This is going to be the last public playtest of SpyParty for a while, maybe even until GDC next February.  I love doing these playtests and lectures, but the travel and preparation really distracts from progress on the game itself, so I need to buckle down and crank for a bit.

Frank Lantz, pondering his SpyParty playtest at GDC10

I also have a huge backlog of stuff to post here on the blog, so hopefully I’ll begin whittling that down once things normalize again.

IGF Submission Submitted

I submitted SpyParty to the Independent Games Festival Monday night, 11 minutes before the midnight deadline!  I was originally planning on also submitting to the Indie Game Challenge, the deadline for which was October 1st, but I couldn’t get the game working over the internet in time.  However, even though I blew through that deadline, I’m really glad I tried for it, because it clued me in to how much work I still had to do to make the game “contest ready”, just from a logistics standpoint.  It set me up for entering IGF with something that actually worked.  Too bad about the $100,000 though!

The biggest part of becoming “contest ready” was getting the game working over the real live wild internet.  All the playtests so far have been on a local LAN, but the judges for these festivals and contests aren’t always in the same room.  I had to write a rudimentary lobby server and switch networking libraries to something that could do NAT traversal.  After talking to a bunch of people, friends at Valve pointed me at libjingle1, which is used by Google Talk and  Steamworks, and seems pretty robust.

Network code is a giant pain in the butt, and multithreaded network code is even worse, but I eventually got everything ported over, and a lobby server and client up and running.  I did a fair amount of testing with the new internet code, including over my crappy 2G/EDGE cell modem, and with a friend in Tokyo, and it worked pretty well.  I still have some problems behind really restrictive firewalls (the Oakland Airport free wifi and the Westin St.
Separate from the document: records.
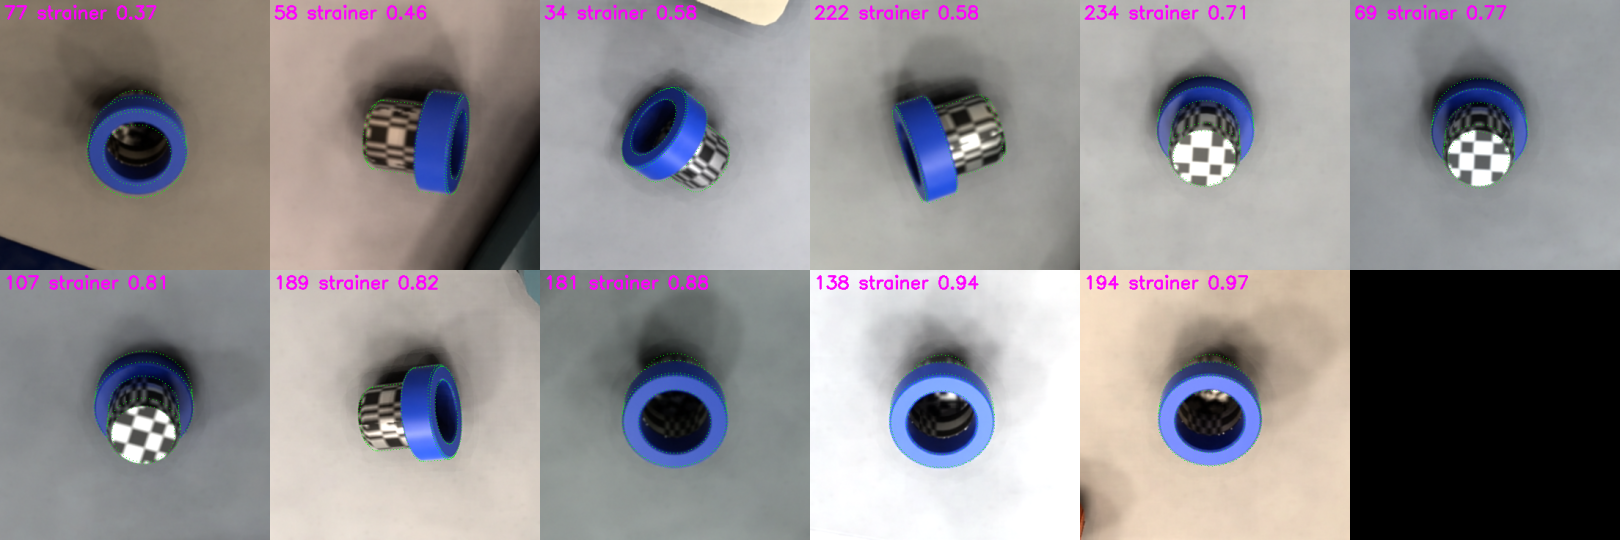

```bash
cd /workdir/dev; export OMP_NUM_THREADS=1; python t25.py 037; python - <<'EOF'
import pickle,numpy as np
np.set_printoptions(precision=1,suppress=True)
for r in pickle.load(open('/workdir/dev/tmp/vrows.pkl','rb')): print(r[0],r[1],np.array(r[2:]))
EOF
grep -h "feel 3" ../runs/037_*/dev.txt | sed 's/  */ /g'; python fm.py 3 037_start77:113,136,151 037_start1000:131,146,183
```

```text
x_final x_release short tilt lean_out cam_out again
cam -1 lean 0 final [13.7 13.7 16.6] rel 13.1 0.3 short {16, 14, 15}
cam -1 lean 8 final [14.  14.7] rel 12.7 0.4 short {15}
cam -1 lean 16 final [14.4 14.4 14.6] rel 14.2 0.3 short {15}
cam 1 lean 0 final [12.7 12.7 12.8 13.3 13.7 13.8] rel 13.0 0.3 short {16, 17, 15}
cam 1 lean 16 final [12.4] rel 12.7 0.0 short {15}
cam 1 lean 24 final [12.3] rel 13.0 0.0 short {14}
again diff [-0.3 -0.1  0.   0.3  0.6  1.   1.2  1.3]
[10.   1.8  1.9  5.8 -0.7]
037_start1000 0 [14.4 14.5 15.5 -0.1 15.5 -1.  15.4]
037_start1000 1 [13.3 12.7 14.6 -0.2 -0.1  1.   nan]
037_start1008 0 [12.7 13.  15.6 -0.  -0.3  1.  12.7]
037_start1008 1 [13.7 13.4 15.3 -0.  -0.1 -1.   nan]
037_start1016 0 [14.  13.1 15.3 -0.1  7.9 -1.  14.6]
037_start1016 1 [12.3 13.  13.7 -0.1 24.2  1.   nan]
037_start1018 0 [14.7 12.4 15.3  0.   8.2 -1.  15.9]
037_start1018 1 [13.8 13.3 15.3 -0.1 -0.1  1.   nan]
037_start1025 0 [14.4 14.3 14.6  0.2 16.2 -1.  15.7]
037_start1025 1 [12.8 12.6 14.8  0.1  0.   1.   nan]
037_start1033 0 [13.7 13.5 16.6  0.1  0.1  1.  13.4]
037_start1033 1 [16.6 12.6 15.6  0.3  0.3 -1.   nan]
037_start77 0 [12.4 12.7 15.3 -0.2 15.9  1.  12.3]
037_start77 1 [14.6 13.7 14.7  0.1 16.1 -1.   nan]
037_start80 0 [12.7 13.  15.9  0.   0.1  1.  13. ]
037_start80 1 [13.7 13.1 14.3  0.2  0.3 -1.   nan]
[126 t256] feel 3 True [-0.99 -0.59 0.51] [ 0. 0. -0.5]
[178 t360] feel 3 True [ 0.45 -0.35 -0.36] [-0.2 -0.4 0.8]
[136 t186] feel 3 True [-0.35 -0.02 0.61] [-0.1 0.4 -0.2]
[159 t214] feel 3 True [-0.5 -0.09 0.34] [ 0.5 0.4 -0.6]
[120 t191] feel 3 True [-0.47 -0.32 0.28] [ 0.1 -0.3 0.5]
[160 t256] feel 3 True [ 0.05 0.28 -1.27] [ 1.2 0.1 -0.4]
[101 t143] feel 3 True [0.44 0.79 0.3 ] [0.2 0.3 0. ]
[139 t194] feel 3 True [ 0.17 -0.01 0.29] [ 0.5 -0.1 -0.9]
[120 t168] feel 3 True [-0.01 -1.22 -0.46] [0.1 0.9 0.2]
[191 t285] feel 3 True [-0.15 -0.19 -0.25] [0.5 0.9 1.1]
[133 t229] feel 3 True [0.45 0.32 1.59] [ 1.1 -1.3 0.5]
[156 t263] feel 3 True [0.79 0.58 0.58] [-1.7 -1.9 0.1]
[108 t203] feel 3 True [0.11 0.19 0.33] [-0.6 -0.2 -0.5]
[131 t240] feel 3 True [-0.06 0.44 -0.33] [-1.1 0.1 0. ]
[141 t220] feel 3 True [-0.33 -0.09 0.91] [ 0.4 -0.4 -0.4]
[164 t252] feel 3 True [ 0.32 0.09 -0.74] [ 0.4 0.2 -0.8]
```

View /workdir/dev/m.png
Francis lobby wifi are my current challenges), but it should work for most judges, I think.

Here’s the IGF page for SpyParty, and we even made it into the IGF press release, which is nice.  There are a lot of great games in the IGF this year, so who knows what’s going to happen.

Here’s the README.txt in the SpyParty IGF submission for your reading pleasure.  It builds on the Four Page Instruction Manual and assumes the judges will read that first.
Continue reading ‘IGF Submission Submitted’ »

  1. Hmm, it looks like they finally released the new 0.5 version, I wonder if they fixed all the same threading bugs I had to fix… []

Sorry I’m Swamped, Here’s a Teaser Post!

I’m sorry I went dark all of a sudden after PAX, I just got completely swamped with stuff, including festival deadlines, lectures, GDC stuff, etc.

It’s going to be a couple more weeks of crunching for various things (like the IGF deadline on 10/18), and then I will post the rest of the cool stuff from PAX I’m sitting on, and more.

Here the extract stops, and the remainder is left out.